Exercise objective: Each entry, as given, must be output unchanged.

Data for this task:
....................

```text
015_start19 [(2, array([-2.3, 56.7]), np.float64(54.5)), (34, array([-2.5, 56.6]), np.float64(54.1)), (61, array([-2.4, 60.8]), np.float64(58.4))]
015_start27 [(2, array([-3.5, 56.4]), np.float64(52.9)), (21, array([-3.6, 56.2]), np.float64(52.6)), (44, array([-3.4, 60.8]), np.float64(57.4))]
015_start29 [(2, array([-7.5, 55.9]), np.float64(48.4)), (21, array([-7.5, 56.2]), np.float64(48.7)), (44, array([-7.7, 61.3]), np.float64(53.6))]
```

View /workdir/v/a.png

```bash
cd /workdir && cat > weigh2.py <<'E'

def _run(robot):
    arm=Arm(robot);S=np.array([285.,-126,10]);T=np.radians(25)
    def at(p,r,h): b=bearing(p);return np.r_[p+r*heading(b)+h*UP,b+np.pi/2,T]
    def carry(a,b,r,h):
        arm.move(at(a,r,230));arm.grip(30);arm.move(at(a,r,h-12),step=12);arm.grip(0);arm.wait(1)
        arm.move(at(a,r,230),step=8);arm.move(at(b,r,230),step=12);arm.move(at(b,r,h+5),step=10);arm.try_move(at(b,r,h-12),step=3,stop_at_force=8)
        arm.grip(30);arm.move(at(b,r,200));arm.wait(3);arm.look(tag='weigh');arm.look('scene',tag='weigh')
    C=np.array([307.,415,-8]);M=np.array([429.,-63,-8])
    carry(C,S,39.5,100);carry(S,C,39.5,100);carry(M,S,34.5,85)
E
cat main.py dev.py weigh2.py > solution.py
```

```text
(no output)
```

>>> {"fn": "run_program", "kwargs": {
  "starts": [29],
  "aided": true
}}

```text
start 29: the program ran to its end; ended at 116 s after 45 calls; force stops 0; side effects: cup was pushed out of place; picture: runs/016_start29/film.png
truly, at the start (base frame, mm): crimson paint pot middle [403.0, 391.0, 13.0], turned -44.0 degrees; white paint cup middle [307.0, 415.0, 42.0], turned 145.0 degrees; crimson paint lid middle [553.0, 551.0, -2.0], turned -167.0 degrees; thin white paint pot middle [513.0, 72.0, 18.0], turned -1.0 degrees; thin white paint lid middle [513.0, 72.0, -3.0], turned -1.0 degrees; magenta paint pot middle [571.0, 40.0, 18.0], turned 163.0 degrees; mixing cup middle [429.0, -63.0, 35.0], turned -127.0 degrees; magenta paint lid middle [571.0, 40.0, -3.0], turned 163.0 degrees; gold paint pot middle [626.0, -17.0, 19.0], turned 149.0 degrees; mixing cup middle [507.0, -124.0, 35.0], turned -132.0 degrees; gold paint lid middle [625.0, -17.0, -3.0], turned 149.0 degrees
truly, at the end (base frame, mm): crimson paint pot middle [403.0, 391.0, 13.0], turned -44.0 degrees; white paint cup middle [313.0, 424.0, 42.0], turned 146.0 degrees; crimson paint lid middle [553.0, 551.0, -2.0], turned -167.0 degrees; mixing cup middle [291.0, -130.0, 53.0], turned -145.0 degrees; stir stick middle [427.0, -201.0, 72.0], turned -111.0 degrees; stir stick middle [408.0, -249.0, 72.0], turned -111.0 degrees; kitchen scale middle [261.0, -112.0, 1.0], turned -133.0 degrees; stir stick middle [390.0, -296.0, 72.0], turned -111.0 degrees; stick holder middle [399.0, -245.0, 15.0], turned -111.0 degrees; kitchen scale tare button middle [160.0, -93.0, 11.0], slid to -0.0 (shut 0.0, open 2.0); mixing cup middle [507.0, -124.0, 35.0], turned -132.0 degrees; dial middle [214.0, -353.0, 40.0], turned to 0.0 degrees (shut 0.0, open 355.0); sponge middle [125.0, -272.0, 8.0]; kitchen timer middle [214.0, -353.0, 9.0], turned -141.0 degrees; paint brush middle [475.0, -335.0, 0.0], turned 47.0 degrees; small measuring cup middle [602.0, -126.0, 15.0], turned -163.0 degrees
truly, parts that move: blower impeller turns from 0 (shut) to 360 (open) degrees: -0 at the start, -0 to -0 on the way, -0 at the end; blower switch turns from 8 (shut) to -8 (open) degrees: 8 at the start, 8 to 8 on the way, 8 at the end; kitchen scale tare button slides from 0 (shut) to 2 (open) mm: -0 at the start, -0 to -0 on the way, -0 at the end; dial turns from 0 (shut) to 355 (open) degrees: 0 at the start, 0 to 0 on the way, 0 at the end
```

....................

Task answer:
```text
015_start19 [(2, array([-2.3, 56.7]), np.float64(54.5)), (34, array([-2.5, 56.6]), np.float64(54.1)), (61, array([-2.4, 60.8]), np.float64(58.4))]
015_start27 [(2, array([-3.5, 56.4]), np.float64(52.9)), (21, array([-3.6, 56.2]), np.float64(52.6)), (44, array([-3.4, 60.8]), np.float64(57.4))]
015_start29 [(2, array([-7.5, 55.9]), np.float64(48.4)), (21, array([-7.5, 56.2]), np.float64(48.7)), (44, array([-7.7, 61.3]), np.float64(53.6))]
```

View /workdir/v/a.png

```bash
cd /workdir && cat > weigh2.py <<'E'

def _run(robot):
    arm=Arm(robot);S=np.array([285.,-126,10]);T=np.radians(25)
    def at(p,r,h): b=bearing(p);return np.r_[p+r*heading(b)+h*UP,b+np.pi/2,T]
    def carry(a,b,r,h):
        arm.move(at(a,r,230));arm.grip(30);arm.move(at(a,r,h-12),step=12);arm.grip(0);arm.wait(1)
        arm.move(at(a,r,230),step=8);arm.move(at(b,r,230),step=12);arm.move(at(b,r,h+5),step=10);arm.try_move(at(b,r,h-12),step=3,stop_at_force=8)
        arm.grip(30);arm.move(at(b,r,200));arm.wait(3);arm.look(tag='weigh');arm.look('scene',tag='weigh')
    C=np.array([307.,415,-8]);M=np.array([429.,-63,-8])
    carry(C,S,39.5,100);carry(S,C,39.5,100);carry(M,S,34.5,85)
E
cat main.py dev.py weigh2.py > solution.py
```

```text
(no output)
```

>>> {"fn": "run_program", "kwargs": {
  "starts": [29],
  "aided": true
}}

```text
start 29: the program ran to its end; ended at 116 s after 45 calls; force stops 0; side effects: cup was pushed out of place; picture: runs/016_start29/film.png
truly, at the start (base frame, mm): crimson paint pot middle [403.0, 391.0, 13.0], turned -44.0 degrees; white paint cup middle [307.0, 415.0, 42.0], turned 145.0 degrees; crimson paint lid middle [553.0, 551.0, -2.0], turned -167.0 degrees; thin white paint pot middle [513.0, 72.0, 18.0], turned -1.0 degrees; thin white paint lid middle [513.0, 72.0, -3.0], turned -1.0 degrees; magenta paint pot middle [571.0, 40.0, 18.0], turned 163.0 degrees; mixing cup middle [429.0, -63.0, 35.0], turned -127.0 degrees; magenta paint lid middle [571.0, 40.0, -3.0], turned 163.0 degrees; gold paint pot middle [626.0, -17.0, 19.0], turned 149.0 degrees; mixing cup middle [507.0, -124.0, 35.0], turned -132.0 degrees; gold paint lid middle [625.0, -17.0, -3.0], turned 149.0 degrees
truly, at the end (base frame, mm): crimson paint pot middle [403.0, 391.0, 13.0], turned -44.0 degrees; white paint cup middle [313.0, 424.0, 42.0], turned 146.0 degrees; crimson paint lid middle [553.0, 551.0, -2.0], turned -167.0 degrees; mixing cup middle [291.0, -130.0, 53.0], turned -145.0 degrees; stir stick middle [427.0, -201.0, 72.0], turned -111.0 degrees; stir stick middle [408.0, -249.0, 72.0], turned -111.0 degrees; kitchen scale middle [261.0, -112.0, 1.0], turned -133.0 degrees; stir stick middle [390.0, -296.0, 72.0], turned -111.0 degrees; stick holder middle [399.0, -245.0, 15.0], turned -111.0 degrees; kitchen scale tare button middle [160.0, -93.0, 11.0], slid to -0.0 (shut 0.0, open 2.0); mixing cup middle [507.0, -124.0, 35.0], turned -132.0 degrees; dial middle [214.0, -353.0, 40.0], turned to 0.0 degrees (shut 0.0, open 355.0); sponge middle [125.0, -272.0, 8.0]; kitchen timer middle [214.0, -353.0, 9.0], turned -141.0 degrees; paint brush middle [475.0, -335.0, 0.0], turned 47.0 degrees; small measuring cup middle [602.0, -126.0, 15.0], turned -163.0 degrees
truly, parts that move: blower impeller turns from 0 (shut) to 360 (open) degrees: -0 at the start, -0 to -0 on the way, -0 at the end; blower switch turns from 8 (shut) to -8 (open) degrees: 8 at the start, 8 to 8 on the way, 8 at the end; kitchen scale tare button slides from 0 (shut) to 2 (open) mm: -0 at the start, -0 to -0 on the way, -0 at the end; dial turns from 0 (shut) to 355 (open) degrees: 0 at the start, 0 to 0 on the way, 0 at the end
```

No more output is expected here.